Fixed VoIP phone numbers are associated with an account holder’s physical address, while non-fixed VoIP numbers aren’t attached to any specific address.
Beyond this, fixed VoIP and non-fixed VoIP phone numbers have some distinct pros and cons. For example, fixed VoIP numbers often provide stronger business reputability, while non-fixed numbers unify a remote workforce and enable your company to have a global business presence.
This article will dive into non-fixed VoIP, including what it is, pros and cons, best practices, and how to get a non-fixed VoIP number.
- Fixed VoIP Number
- Non-Fixed VoIP Number
- Fixed VoIP Pros and Cons
- Non-Fixed VoIP Pros and Cons
- How to Get a Non-Fixed VoIP Number
- Who Uses Non-Fixed VoIP Numbers
- Best Practices for Non-Fixed VoIP Numbers
What is a Fixed VoIP Number?
A fixed VoIP number is a phone number that makes calls using voice over IP but is attached to a physical street address.

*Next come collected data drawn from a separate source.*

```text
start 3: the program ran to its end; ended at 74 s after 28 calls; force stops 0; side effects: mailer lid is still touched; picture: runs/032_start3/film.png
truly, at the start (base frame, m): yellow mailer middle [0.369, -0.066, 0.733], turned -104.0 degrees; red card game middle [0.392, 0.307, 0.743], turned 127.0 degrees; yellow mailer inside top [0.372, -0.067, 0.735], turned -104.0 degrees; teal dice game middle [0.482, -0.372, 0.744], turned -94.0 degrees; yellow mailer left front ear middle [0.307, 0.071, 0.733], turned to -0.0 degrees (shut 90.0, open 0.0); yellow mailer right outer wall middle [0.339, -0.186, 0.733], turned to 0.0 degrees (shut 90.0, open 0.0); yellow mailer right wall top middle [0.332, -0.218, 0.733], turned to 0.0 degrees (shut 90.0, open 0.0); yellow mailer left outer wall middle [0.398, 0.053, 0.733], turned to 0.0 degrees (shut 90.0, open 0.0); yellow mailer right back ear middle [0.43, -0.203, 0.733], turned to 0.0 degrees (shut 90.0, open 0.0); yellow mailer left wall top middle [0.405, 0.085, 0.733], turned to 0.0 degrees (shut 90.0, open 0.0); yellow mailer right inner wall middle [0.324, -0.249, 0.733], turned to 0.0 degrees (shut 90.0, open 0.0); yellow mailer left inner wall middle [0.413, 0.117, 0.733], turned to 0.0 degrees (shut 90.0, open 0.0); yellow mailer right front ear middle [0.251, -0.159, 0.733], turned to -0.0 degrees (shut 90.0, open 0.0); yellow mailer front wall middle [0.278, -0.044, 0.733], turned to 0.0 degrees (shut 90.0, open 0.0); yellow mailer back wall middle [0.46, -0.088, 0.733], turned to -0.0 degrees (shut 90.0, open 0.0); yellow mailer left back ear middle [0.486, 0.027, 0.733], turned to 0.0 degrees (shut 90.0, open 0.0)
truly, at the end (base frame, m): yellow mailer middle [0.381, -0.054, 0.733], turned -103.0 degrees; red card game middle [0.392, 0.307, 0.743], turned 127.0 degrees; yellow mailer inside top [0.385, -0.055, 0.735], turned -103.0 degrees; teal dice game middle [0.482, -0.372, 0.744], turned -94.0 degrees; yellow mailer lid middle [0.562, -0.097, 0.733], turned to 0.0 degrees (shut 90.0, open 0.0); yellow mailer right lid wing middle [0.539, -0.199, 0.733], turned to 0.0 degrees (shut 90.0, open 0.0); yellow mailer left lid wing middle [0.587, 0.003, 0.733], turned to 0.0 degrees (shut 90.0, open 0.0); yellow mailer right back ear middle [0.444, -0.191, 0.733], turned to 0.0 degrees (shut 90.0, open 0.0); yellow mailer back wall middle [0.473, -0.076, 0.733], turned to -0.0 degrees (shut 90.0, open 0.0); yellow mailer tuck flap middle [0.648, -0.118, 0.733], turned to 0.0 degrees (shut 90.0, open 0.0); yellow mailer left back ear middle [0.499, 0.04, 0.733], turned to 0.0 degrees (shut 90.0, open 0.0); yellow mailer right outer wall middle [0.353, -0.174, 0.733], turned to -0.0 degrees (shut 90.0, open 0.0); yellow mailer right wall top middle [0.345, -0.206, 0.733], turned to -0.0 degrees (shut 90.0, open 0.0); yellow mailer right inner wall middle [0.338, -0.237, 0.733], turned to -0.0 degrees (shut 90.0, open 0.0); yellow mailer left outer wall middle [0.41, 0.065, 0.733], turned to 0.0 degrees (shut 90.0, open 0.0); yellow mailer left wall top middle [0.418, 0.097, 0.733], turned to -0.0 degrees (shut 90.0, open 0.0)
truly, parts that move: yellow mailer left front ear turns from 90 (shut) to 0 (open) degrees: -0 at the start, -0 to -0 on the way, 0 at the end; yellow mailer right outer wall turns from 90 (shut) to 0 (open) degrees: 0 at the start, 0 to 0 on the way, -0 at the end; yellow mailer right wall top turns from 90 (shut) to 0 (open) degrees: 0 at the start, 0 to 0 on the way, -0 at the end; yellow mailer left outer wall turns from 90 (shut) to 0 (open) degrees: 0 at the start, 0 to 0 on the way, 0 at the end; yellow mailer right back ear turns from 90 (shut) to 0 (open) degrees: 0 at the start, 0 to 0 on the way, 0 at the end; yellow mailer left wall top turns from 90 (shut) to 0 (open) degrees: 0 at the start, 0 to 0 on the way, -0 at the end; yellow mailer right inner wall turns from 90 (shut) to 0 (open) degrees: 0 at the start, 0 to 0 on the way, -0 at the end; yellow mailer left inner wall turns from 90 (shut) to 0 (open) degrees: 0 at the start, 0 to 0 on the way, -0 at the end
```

Typically assigned by your VoIP service provider, fixed VoIP numbers use the Internet to make calls to any number–mobile, landline, or other VoIP numbers.
Along with being linked to a physical location, fixed numbers typically use a SIP trunk to connect to the VoIP service provider, enabling calls via PSTN landline or Internet-based VoIP.
Similar to traditional landline business phone systems, fixed VoIP numbers require a particular address, which is usually a home or company office. Accounts must provide this address before receiving a fixed VoIP number from the service provider.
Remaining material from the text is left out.